Personal information
- Full name: Samuel John Small
- Date of birth: 15 May 1912
- Place of birth: Birmingham, England
- Date of death: 19 December 1993 (aged 81)
- Place of death: Birmingham, England
- Height: 5 ft 10 in (1.78 m)
- Position(s): Centre forward

Senior career*
- Years: Team / Apps / (Gls)
- Bromsgrove Rovers
- 1934–1937: Birmingham / 6 / (0)
- 1937–1948: West Ham United / 108 / (39)
- 1948–1950: Brighton & Hove Albion / 38 / (0)

= Sam Small =

English footballer (1912–1993)

Samuel John Small (15 May 1912 – 19 December 1993) was an English footballer who played as a centre-forward in the Football League for Birmingham, West Ham United and Brighton & Hove Albion.

Born in Gosta Green, Birmingham, Small started his career at Bromsgrove Rovers.
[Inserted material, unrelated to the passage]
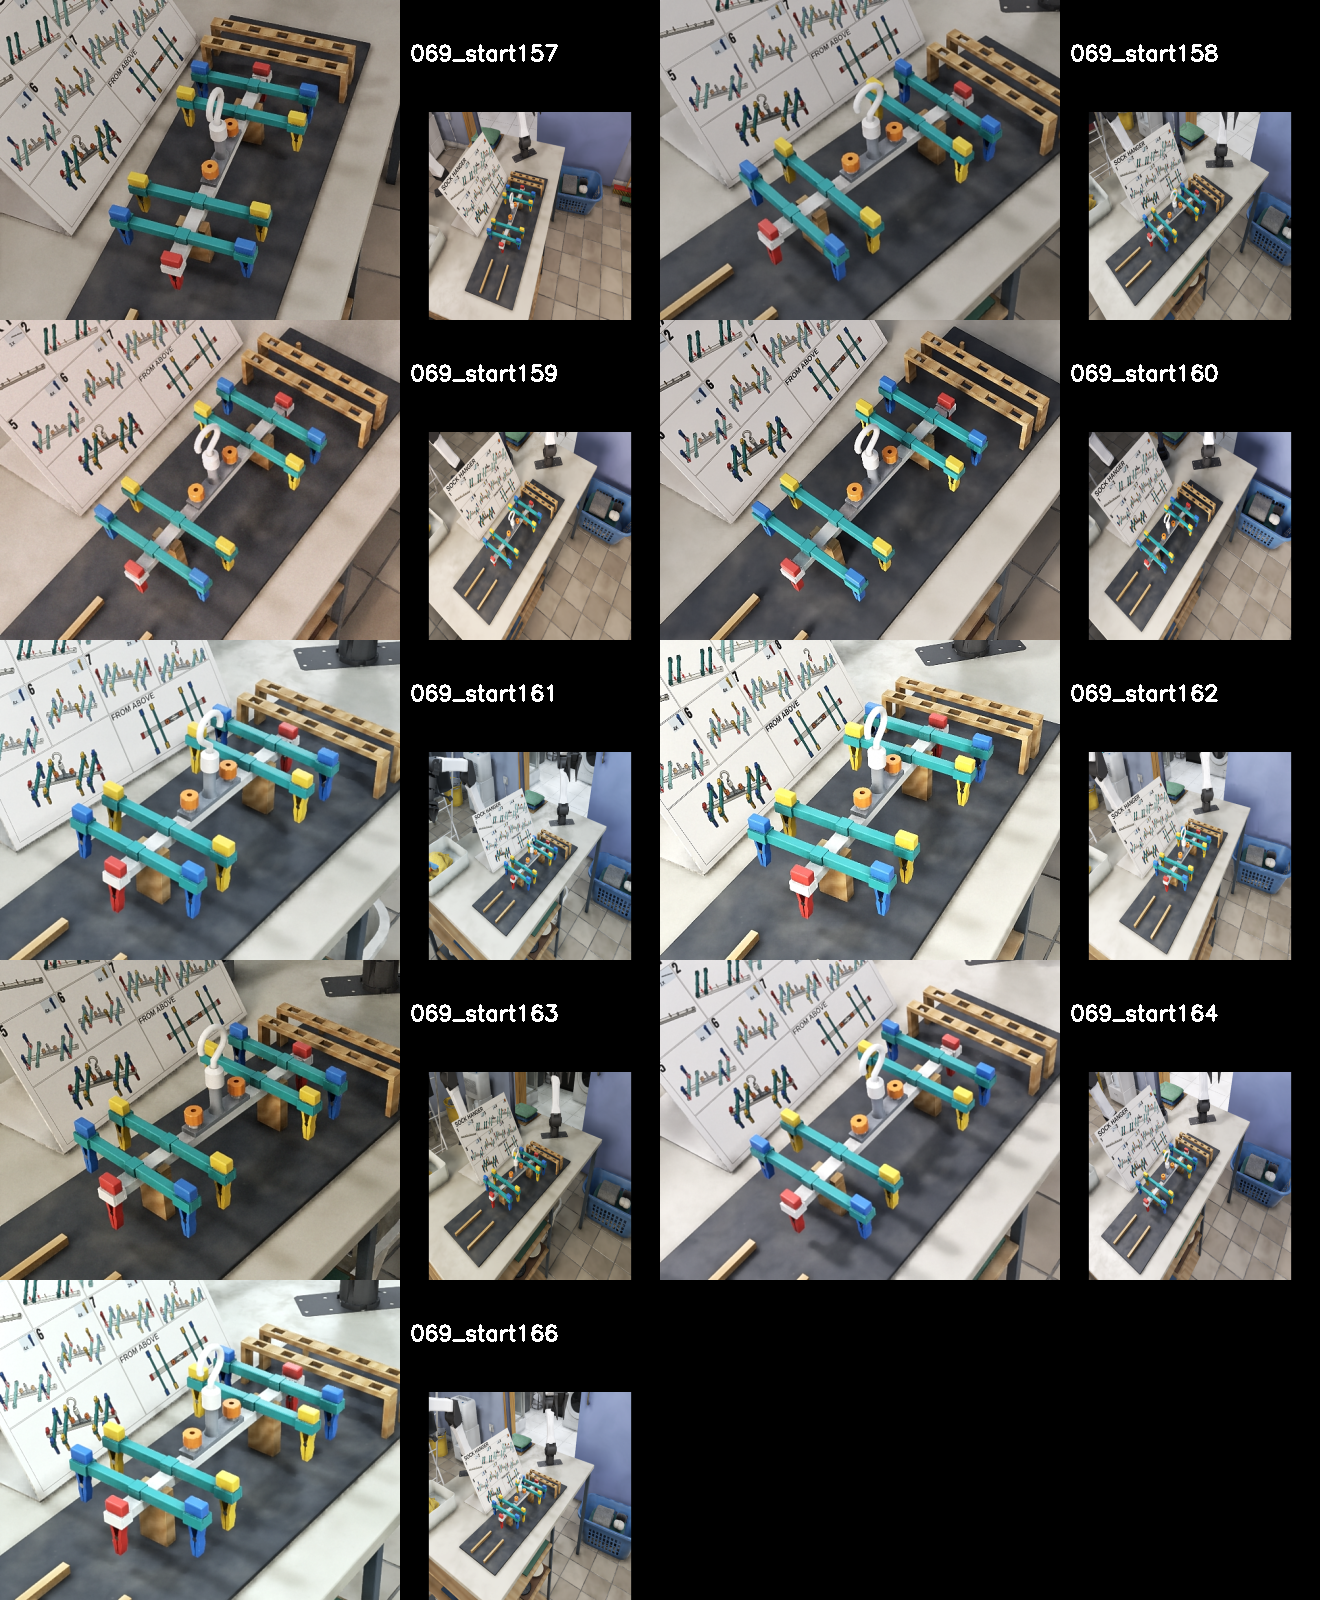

He made six league appearances for Birmingham before signing for West Ham United in 1937. He scored the only goal in the Football League War Cup final against Blackburn Rovers in 1940.

After 116 league and cup appearances and 41 goals for the east London club, Small transferred to Brighton & Hove Albion in March 1948 and made 38 league appearances without return.

He died in Birmingham aged 81.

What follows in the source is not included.